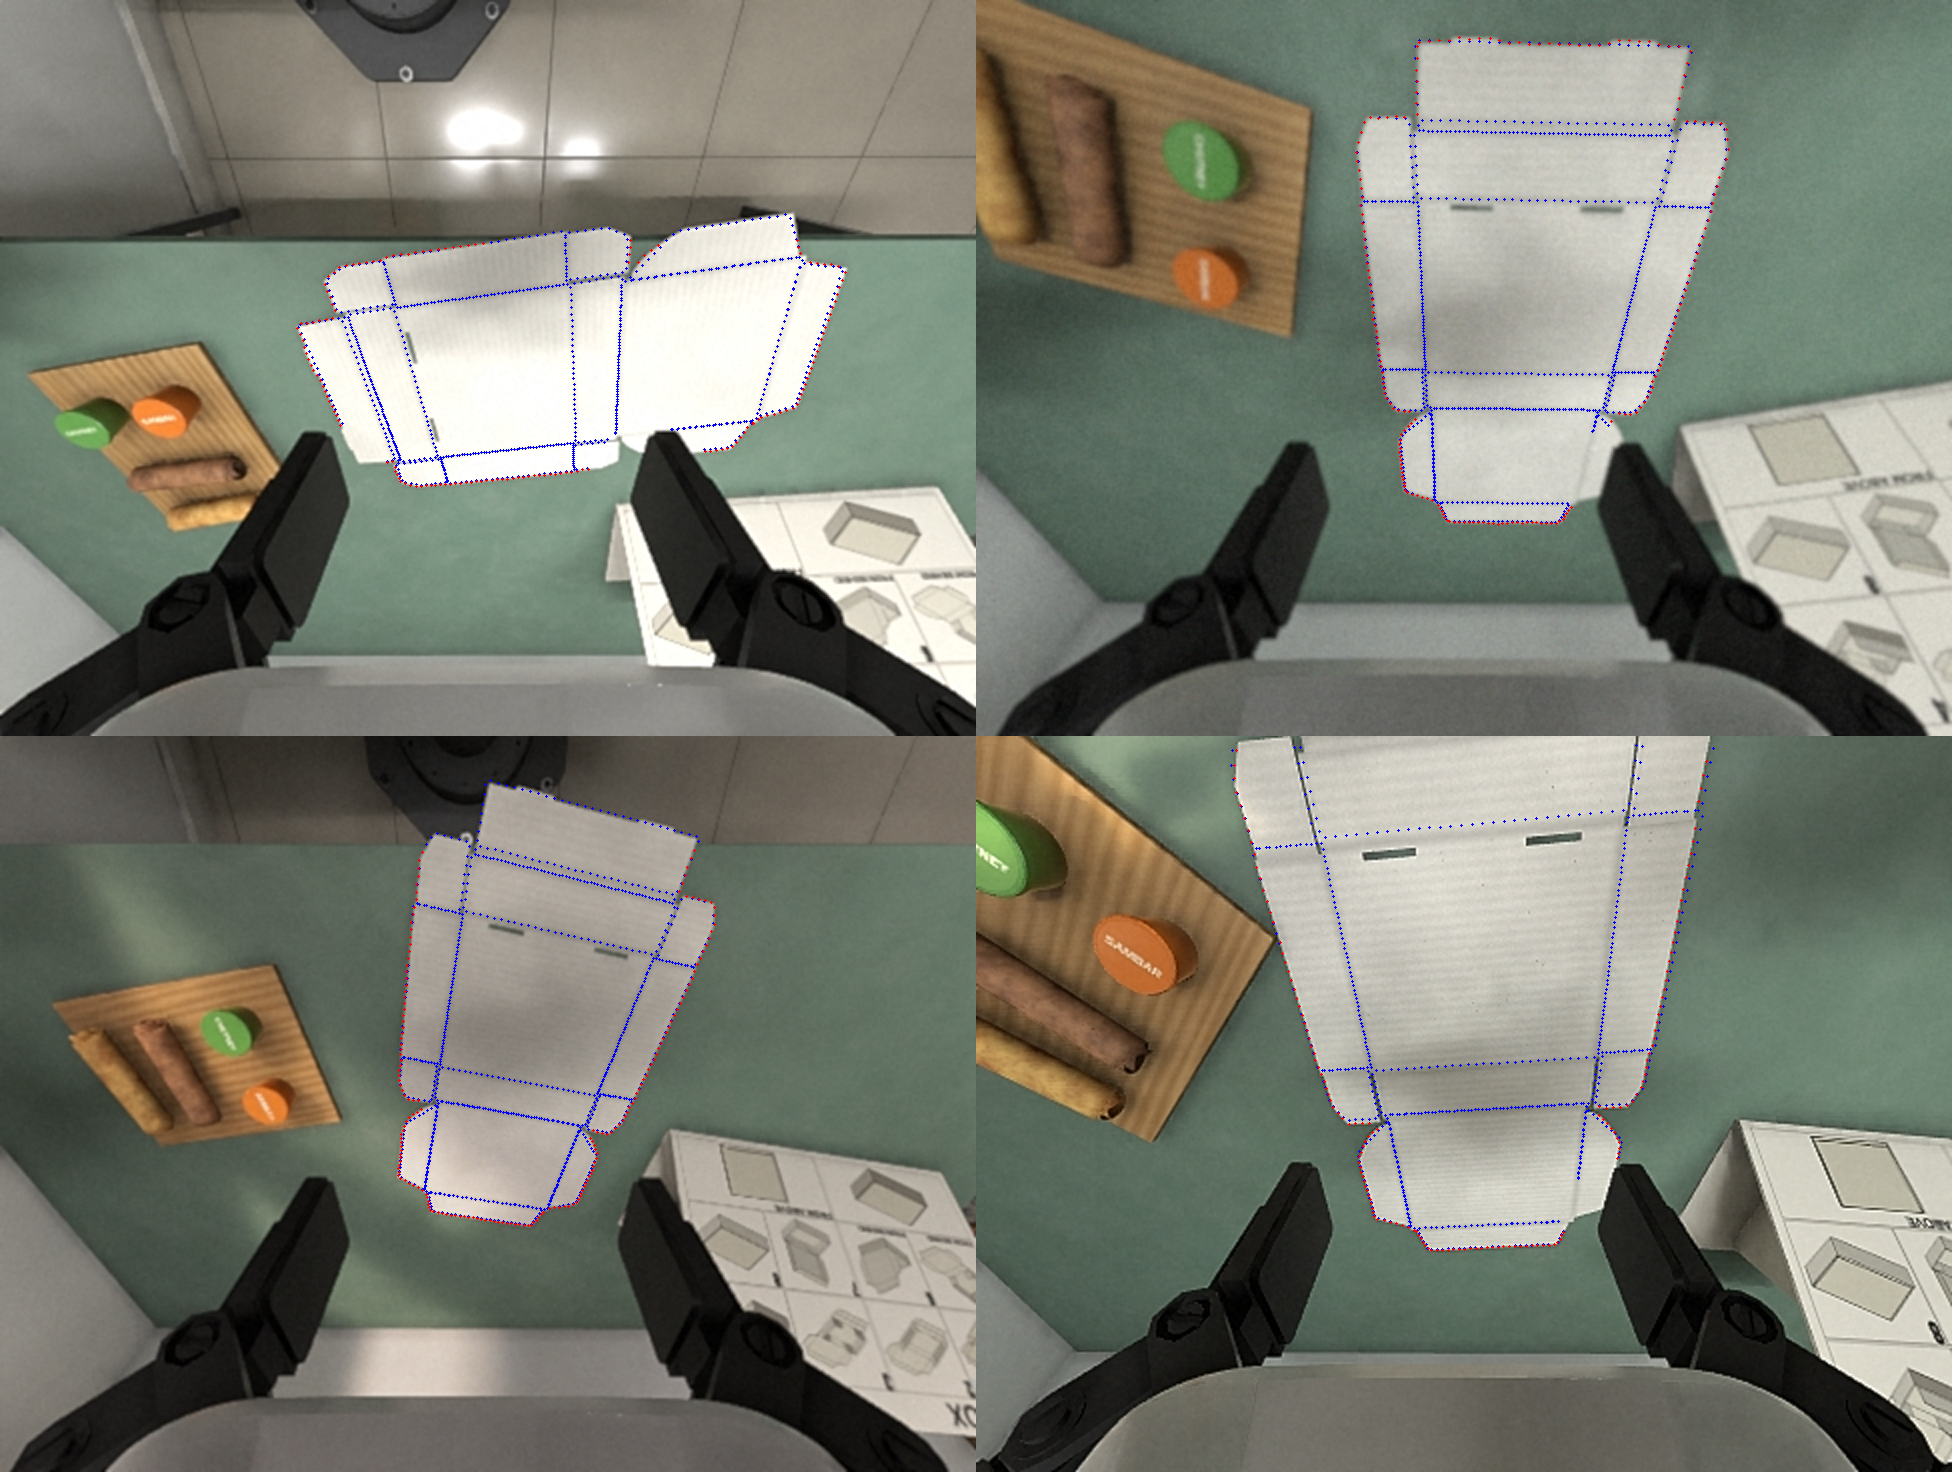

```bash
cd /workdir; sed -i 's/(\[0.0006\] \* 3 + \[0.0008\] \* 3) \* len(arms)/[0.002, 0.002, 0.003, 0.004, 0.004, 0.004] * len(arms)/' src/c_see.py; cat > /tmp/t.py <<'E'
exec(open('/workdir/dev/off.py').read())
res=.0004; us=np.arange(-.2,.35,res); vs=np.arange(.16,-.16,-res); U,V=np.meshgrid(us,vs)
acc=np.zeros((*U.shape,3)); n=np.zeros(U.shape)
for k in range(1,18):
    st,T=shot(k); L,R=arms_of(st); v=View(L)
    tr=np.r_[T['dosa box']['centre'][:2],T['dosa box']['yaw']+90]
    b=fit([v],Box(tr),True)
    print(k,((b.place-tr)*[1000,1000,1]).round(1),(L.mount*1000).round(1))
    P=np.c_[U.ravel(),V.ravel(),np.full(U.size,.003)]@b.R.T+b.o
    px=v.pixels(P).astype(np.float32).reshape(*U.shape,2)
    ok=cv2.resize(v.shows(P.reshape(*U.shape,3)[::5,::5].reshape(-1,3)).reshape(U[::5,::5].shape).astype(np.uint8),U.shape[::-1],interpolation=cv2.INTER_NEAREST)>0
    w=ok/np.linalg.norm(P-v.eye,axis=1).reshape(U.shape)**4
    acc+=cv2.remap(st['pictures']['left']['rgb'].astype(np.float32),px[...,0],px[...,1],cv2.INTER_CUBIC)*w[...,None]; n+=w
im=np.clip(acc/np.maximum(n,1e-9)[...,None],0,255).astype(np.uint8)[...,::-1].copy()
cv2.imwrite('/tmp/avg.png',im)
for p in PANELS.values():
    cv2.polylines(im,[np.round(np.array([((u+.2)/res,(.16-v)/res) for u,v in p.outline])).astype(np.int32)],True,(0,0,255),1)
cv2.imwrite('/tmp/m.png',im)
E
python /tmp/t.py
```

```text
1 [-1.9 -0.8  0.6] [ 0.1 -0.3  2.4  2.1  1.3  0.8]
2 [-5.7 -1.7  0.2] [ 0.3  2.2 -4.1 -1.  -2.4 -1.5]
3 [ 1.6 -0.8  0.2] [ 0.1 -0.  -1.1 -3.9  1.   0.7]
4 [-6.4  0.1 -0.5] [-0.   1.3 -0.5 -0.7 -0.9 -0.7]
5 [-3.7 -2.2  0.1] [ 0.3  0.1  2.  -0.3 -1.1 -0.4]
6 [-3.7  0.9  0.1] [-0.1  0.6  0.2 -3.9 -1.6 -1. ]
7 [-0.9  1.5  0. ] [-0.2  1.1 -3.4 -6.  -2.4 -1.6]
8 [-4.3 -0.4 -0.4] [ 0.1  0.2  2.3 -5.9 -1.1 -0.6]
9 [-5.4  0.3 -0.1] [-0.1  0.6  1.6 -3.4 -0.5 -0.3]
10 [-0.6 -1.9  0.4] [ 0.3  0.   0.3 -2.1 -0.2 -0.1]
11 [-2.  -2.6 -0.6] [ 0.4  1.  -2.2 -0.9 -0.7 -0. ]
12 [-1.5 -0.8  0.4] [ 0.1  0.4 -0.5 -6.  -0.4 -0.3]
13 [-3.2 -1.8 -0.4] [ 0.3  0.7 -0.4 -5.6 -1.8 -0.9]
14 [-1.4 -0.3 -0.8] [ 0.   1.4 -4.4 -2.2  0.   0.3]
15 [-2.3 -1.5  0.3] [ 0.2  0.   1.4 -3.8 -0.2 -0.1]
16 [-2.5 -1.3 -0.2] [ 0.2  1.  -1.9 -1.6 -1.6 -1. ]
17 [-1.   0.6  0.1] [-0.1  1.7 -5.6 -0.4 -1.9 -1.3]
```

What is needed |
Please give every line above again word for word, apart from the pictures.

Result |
```bash
cd /workdir; sed -i 's/(\[0.0006\] \* 3 + \[0.0008\] \* 3) \* len(arms)/[0.002, 0.002, 0.003, 0.004, 0.004, 0.004] * len(arms)/' src/c_see.py; cat > /tmp/t.py <<'E'
exec(open('/workdir/dev/off.py').read())
res=.0004; us=np.arange(-.2,.35,res); vs=np.arange(.16,-.16,-res); U,V=np.meshgrid(us,vs)
acc=np.zeros((*U.shape,3)); n=np.zeros(U.shape)
for k in range(1,18):
    st,T=shot(k); L,R=arms_of(st); v=View(L)
    tr=np.r_[T['dosa box']['centre'][:2],T['dosa box']['yaw']+90]
    b=fit([v],Box(tr),True)
    print(k,((b.place-tr)*[1000,1000,1]).round(1),(L.mount*1000).round(1))
    P=np.c_[U.ravel(),V.ravel(),np.full(U.size,.003)]@b.R.T+b.o
    px=v.pixels(P).astype(np.float32).reshape(*U.shape,2)
    ok=cv2.resize(v.shows(P.reshape(*U.shape,3)[::5,::5].reshape(-1,3)).reshape(U[::5,::5].shape).astype(np.uint8),U.shape[::-1],interpolation=cv2.INTER_NEAREST)>0
    w=ok/np.linalg.norm(P-v.eye,axis=1).reshape(U.shape)**4
    acc+=cv2.remap(st['pictures']['left']['rgb'].astype(np.float32),px[...,0],px[...,1],cv2.INTER_CUBIC)*w[...,None]; n+=w
im=np.clip(acc/np.maximum(n,1e-9)[...,None],0,255).astype(np.uint8)[...,::-1].copy()
cv2.imwrite('/tmp/avg.png',im)
for p in PANELS.values():
    cv2.polylines(im,[np.round(np.array([((u+.2)/res,(.16-v)/res) for u,v in p.outline])).astype(np.int32)],True,(0,0,255),1)
cv2.imwrite('/tmp/m.png',im)
E
python /tmp/t.py
```

```text
1 [-1.9 -0.8  0.6] [ 0.1 -0.3  2.4  2.1  1.3  0.8]
2 [-5.7 -1.7  0.2] [ 0.3  2.2 -4.1 -1.  -2.4 -1.5]
3 [ 1.6 -0.8  0.2] [ 0.1 -0.  -1.1 -3.9  1.   0.7]
4 [-6.4  0.1 -0.5] [-0.   1.3 -0.5 -0.7 -0.9 -0.7]
5 [-3.7 -2.2  0.1] [ 0.3  0.1  2.  -0.3 -1.1 -0.4]
6 [-3.7  0.9  0.1] [-0.1  0.6  0.2 -3.9 -1.6 -1. ]
7 [-0.9  1.5  0. ] [-0.2  1.1 -3.4 -6.  -2.4 -1.6]
8 [-4.3 -0.4 -0.4] [ 0.1  0.2  2.3 -5.9 -1.1 -0.6]
9 [-5.4  0.3 -0.1] [-0.1  0.6  1.6 -3.4 -0.5 -0.3]
10 [-0.6 -1.9  0.4] [ 0.3  0.   0.3 -2.1 -0.2 -0.1]
11 [-2.  -2.6 -0.6] [ 0.4  1.  -2.2 -0.9 -0.7 -0. ]
12 [-1.5 -0.8  0.4] [ 0.1  0.4 -0.5 -6.  -0.4 -0.3]
13 [-3.2 -1.8 -0.4] [ 0.3  0.7 -0.4 -5.6 -1.8 -0.9]
14 [-1.4 -0.3 -0.8] [ 0.   1.4 -4.4 -2.2  0.   0.3]
15 [-2.3 -1.5  0.3] [ 0.2  0.   1.4 -3.8 -0.2 -0.1]
16 [-2.5 -1.3 -0.2] [ 0.2  1.  -1.9 -1.6 -1.6 -1. ]
17 [-1.   0.6  0.1] [-0.1  1.7 -5.6 -0.4 -1.9 -1.3]
```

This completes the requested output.